The research team will check the bread consumption every week.

In addition, if patients would have any complications during the intervention, they will be asked to stop the trial, and the endocrinologist will manage the required treatment.

Strengths and limitations

  • While previous studies have assessed the health effects and organoleptic characteristics of PPP, we will use this additive in a clinical trial.

  • Appropriate measures will be adopted to determine the best percentage of PPP to improve the rheological, organoleptic, and antioxidant characteristics of wheat bread.

  • Effects of bread intervention on diabetes profile, antioxidant capacity, inflammatory markers, and mood disorders in patients with T2DM will also be assessed.

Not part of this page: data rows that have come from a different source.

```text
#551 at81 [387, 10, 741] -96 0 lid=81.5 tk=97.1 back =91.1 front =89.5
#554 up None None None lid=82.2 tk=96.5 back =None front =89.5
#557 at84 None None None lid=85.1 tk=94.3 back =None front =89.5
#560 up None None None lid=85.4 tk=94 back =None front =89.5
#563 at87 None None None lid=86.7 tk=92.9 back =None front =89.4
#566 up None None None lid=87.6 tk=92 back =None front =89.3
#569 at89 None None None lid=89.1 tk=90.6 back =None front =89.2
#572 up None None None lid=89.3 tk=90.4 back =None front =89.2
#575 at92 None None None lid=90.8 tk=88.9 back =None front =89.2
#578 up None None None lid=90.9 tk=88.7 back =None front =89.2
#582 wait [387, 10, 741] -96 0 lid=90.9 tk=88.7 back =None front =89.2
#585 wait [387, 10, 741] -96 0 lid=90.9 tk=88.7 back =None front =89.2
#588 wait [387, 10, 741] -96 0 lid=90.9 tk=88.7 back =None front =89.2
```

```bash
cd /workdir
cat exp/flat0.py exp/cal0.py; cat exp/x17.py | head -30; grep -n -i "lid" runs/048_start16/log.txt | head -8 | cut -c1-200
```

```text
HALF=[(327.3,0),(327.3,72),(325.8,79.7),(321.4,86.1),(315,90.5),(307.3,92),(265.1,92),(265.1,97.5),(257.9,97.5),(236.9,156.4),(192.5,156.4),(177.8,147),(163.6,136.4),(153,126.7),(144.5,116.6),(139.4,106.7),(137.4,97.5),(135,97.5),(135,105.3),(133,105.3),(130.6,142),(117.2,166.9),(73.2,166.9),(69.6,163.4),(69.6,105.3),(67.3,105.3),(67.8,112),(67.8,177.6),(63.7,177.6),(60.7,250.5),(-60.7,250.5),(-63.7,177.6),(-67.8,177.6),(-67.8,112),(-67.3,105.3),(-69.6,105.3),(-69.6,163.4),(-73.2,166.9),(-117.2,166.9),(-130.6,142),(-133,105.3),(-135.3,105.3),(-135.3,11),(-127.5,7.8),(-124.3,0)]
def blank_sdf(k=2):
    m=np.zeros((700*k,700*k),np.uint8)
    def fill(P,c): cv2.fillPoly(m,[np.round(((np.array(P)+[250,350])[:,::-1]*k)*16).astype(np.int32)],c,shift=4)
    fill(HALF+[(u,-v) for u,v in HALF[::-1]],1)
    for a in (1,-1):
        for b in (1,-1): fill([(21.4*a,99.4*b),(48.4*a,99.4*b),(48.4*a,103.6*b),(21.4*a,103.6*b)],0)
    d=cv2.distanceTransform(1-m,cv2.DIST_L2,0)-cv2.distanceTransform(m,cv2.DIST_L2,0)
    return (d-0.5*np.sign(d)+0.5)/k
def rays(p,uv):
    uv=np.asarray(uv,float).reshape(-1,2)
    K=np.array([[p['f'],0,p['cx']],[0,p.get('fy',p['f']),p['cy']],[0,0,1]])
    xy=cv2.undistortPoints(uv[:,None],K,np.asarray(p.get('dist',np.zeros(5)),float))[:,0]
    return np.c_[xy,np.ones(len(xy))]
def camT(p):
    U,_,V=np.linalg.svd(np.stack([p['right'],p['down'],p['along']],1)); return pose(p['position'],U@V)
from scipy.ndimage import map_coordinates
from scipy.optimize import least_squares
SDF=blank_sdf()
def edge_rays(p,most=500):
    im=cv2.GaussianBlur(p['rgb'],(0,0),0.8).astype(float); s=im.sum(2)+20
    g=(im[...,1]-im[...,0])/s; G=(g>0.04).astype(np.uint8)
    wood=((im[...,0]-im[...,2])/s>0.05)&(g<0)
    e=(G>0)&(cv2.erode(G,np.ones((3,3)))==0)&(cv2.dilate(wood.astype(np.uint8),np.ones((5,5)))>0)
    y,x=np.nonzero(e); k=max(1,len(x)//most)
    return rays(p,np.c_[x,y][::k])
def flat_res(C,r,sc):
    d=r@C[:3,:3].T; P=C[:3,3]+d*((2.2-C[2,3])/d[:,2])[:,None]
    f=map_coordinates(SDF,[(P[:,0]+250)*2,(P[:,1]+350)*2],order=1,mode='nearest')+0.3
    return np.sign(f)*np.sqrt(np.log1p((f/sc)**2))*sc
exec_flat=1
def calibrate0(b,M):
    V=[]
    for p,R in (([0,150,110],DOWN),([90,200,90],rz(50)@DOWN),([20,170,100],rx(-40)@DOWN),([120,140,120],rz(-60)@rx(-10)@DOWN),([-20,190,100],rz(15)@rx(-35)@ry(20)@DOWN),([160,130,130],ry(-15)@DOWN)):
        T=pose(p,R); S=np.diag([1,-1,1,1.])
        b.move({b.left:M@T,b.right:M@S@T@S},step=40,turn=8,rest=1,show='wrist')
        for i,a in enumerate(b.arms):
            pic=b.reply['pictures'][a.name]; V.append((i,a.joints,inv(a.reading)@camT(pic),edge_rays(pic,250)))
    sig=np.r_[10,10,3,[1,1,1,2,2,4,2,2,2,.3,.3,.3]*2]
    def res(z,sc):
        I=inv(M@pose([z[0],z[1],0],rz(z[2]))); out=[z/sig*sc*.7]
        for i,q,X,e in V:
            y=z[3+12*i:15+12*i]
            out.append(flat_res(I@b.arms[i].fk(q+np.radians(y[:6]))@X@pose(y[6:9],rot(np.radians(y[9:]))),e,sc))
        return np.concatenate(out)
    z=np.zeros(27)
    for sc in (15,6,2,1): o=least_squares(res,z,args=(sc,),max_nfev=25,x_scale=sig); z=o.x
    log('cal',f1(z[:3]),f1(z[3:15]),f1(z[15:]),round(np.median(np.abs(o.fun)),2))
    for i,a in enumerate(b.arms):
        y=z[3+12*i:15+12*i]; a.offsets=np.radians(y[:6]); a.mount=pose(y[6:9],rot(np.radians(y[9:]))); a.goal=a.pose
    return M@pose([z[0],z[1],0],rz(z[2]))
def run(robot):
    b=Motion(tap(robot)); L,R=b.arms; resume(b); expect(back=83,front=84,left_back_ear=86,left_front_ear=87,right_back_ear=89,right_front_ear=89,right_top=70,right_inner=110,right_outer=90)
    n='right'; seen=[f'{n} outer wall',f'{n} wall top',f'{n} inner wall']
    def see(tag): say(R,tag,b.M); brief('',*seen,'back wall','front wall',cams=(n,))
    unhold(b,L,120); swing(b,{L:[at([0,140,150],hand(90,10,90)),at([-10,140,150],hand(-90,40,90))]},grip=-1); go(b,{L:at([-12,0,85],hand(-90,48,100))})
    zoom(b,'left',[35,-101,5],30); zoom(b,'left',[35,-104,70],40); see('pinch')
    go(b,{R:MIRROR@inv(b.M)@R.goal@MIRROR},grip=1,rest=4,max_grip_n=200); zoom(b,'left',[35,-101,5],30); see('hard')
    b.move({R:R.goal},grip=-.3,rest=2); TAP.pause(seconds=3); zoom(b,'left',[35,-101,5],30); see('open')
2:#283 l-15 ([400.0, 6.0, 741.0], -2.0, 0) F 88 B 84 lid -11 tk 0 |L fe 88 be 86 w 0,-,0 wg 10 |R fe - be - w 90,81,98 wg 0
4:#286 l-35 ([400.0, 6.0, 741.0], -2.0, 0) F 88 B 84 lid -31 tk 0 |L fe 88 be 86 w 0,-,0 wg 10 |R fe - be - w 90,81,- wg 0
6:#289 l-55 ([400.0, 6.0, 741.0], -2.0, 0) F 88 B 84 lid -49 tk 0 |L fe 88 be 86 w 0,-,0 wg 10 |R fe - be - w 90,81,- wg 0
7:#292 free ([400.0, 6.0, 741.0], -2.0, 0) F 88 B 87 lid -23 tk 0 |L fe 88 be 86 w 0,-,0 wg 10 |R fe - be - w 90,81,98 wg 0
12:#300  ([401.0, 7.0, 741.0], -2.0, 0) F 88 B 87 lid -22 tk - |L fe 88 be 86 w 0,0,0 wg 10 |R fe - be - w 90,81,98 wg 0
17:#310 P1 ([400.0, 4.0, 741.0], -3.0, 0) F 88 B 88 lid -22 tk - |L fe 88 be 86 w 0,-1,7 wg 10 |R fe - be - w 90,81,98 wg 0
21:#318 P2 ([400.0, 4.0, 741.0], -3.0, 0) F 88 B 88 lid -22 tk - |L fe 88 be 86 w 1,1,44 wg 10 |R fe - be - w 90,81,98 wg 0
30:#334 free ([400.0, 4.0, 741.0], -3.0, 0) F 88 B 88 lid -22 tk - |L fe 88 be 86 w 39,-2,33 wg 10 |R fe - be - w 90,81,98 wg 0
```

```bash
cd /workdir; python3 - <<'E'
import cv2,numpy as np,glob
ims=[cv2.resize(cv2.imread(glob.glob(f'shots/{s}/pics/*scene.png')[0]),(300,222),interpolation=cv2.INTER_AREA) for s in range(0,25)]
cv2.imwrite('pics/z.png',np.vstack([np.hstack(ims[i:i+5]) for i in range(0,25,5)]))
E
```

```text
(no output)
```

  • PPP-fortified bread will be applied in a trial to show whether it can reduce signs associated with diabetes, hyperlipidemia, and oxidative stress as a functional food.

  • All participants will be obliged to maintain a stable pattern of physical activity and diet.

  • Compliance could decline over the 12-week follow-up.

Discussion

Through our research, we will seek to determine the efficacy and safety of PPP for T2DM. The Iranian meal is incomplete without bread. In many countries, bread is economically accessible to everyone. Increasing consumer demand for functional foods opens up a massive market for this category. Importantly, our findings could have a significant impact on clinical practice and public health as a simple and effective adjunctive approach for management of T2DM if our hypotheses are supported.

Trial status

The recruitment of participants began in May 2021 and was expected to be completed in October 2022. Due to the Covid-19 pandemic, we have had a lot of drop-outs, and hence, the study took longer than expected. The intervention and follow-ups are scheduled to be completed in January 2023.